Я подхожу к ребенку. В коробке лежит маленькая щука: она живая, но крепко примотана бинтами к щепкам-шинам, глаза ее заклеены лейкопластырем. Я вспоминаю, что пришла сюда, чтобы снять с рыбы этот лейкопластырь. Я знаю, что, если этого не сделать, она ослепнет».
Гертруда А., домохозяйка, 47 лет.
«Я на палубе круизного лайнера, там еще какие-то люди, все слишком легко одеты, хотя небо сплошь затянуто тучами. Девочка, на вид не старше семи лет, с плетеной корзинкой в руках расхаживает от пассажира к пассажиру и предлагает им глазированные свиные ножки. Пассажиры со снисходительными улыбками отказываются от лакомства, и это начинает меня бесить: ножки щедро покрыты глазурью почти в дюйм толщиной.

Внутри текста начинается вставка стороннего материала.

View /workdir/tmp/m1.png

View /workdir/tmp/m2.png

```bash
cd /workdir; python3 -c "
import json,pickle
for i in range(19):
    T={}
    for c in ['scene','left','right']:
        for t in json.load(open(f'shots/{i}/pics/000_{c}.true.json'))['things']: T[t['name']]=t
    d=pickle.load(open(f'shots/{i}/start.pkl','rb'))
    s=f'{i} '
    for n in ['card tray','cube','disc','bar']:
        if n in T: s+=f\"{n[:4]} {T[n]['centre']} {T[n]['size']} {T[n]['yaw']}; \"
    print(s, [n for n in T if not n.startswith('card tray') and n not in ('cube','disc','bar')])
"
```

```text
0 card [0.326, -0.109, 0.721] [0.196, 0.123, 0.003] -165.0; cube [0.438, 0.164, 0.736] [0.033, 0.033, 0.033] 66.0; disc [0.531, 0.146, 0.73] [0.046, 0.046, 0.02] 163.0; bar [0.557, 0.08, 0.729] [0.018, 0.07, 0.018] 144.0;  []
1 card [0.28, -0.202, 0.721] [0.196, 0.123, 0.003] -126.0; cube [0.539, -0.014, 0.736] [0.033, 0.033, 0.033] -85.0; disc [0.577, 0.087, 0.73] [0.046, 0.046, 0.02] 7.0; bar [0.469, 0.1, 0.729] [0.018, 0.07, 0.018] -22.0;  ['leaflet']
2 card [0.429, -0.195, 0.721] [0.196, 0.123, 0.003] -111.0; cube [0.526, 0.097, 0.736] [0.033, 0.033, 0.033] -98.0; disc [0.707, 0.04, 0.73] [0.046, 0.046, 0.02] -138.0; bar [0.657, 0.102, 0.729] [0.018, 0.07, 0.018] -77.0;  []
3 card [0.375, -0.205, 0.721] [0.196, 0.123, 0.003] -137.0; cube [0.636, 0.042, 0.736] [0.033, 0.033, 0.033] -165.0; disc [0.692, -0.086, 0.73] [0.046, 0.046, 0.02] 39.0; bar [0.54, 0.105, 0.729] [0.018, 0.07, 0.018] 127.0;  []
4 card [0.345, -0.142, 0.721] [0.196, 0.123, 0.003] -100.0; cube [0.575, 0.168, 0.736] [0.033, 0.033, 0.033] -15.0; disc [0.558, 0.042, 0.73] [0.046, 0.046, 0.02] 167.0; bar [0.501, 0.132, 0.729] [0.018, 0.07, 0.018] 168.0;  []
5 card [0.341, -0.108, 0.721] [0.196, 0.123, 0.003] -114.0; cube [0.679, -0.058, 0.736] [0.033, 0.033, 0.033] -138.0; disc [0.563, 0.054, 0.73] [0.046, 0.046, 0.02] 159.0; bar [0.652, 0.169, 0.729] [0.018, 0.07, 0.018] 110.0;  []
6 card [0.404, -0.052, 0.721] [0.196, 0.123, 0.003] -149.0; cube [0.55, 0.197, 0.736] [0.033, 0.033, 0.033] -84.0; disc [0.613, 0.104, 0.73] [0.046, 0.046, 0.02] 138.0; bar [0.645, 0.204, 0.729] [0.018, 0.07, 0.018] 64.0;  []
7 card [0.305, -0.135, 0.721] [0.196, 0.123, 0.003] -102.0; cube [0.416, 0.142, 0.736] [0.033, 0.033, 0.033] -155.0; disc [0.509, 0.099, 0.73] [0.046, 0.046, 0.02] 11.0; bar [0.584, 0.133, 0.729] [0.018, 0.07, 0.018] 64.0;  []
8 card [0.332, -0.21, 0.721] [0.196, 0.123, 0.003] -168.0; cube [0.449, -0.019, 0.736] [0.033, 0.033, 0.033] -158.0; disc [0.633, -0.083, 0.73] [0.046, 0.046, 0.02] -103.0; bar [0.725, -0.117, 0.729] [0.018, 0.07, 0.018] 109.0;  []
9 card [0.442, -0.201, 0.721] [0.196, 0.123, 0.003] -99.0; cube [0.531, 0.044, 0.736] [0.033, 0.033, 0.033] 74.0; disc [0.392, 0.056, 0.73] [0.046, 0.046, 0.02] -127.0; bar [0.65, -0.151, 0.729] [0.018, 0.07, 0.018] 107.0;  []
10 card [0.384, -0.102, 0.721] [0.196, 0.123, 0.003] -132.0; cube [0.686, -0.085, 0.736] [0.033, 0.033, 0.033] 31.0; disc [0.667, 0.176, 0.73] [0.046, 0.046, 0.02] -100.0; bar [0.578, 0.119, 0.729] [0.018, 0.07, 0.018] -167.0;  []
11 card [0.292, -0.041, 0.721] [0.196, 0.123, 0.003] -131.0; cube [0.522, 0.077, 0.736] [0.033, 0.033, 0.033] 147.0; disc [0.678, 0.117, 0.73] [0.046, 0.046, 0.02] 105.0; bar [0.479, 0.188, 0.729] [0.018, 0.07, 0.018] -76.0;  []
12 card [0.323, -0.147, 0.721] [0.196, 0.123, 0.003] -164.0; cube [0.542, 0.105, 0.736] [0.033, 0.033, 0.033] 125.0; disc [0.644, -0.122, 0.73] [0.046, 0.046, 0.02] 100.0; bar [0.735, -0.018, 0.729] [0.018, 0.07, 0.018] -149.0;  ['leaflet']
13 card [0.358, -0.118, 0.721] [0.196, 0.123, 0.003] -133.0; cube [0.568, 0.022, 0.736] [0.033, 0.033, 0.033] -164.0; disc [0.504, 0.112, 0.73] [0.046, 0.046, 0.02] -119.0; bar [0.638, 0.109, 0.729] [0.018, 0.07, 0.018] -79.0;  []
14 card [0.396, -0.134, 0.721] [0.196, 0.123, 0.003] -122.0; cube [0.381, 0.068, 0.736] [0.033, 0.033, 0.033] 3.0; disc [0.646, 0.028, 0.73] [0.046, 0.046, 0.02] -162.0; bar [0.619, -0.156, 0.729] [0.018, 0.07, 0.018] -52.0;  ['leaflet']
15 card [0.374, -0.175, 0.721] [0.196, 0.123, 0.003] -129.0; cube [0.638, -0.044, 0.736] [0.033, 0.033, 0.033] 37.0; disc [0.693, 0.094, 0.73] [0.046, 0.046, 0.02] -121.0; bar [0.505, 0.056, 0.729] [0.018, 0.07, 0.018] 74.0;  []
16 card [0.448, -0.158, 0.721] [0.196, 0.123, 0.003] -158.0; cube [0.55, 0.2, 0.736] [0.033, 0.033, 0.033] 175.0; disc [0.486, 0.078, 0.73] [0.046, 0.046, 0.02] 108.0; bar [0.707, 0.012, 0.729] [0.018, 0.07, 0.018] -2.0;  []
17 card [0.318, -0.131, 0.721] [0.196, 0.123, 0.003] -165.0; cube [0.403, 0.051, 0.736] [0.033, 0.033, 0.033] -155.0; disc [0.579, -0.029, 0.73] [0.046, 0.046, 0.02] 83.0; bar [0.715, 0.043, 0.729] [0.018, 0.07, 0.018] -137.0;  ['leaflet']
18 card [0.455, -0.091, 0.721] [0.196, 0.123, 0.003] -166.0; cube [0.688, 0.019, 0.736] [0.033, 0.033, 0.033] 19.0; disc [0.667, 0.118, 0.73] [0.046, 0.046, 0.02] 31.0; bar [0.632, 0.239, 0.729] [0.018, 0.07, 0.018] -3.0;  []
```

Я подзываю девочку и зачерпываю из корзинки целую пригоршню ножек. Как только я вонзаю зубы в первую и сахарное покрытие с восхитительным хрустом разламывается у меня во рту, люди один за другим начинают взлетать в воздух.
Они зависают над палубой, но чем больше глазури с ножек я обгладываю, тем выше они поднимаются. Мне кажется, что это им по заслугам – за невежливое обращение с маленькой девочкой, и я налегаю на ножки до тех пор, пока вся толпа не исчезает в небе.
С мостика ко мне на палубу спускается капитан лайнера, благодарит крепким рукопожатием и произносит: «Они, как скорпионы… облака…»
Капитан – наш мясник Аксель».
Конрад Б., окулист, 68 лет.
«Черноволосая девушка в розовом платье жестами указывает мне следовать за ней на лесную поляну. Я сначала не узнаю ее, но потом понимаю, что это Элиза, моя бывшая одноклассница.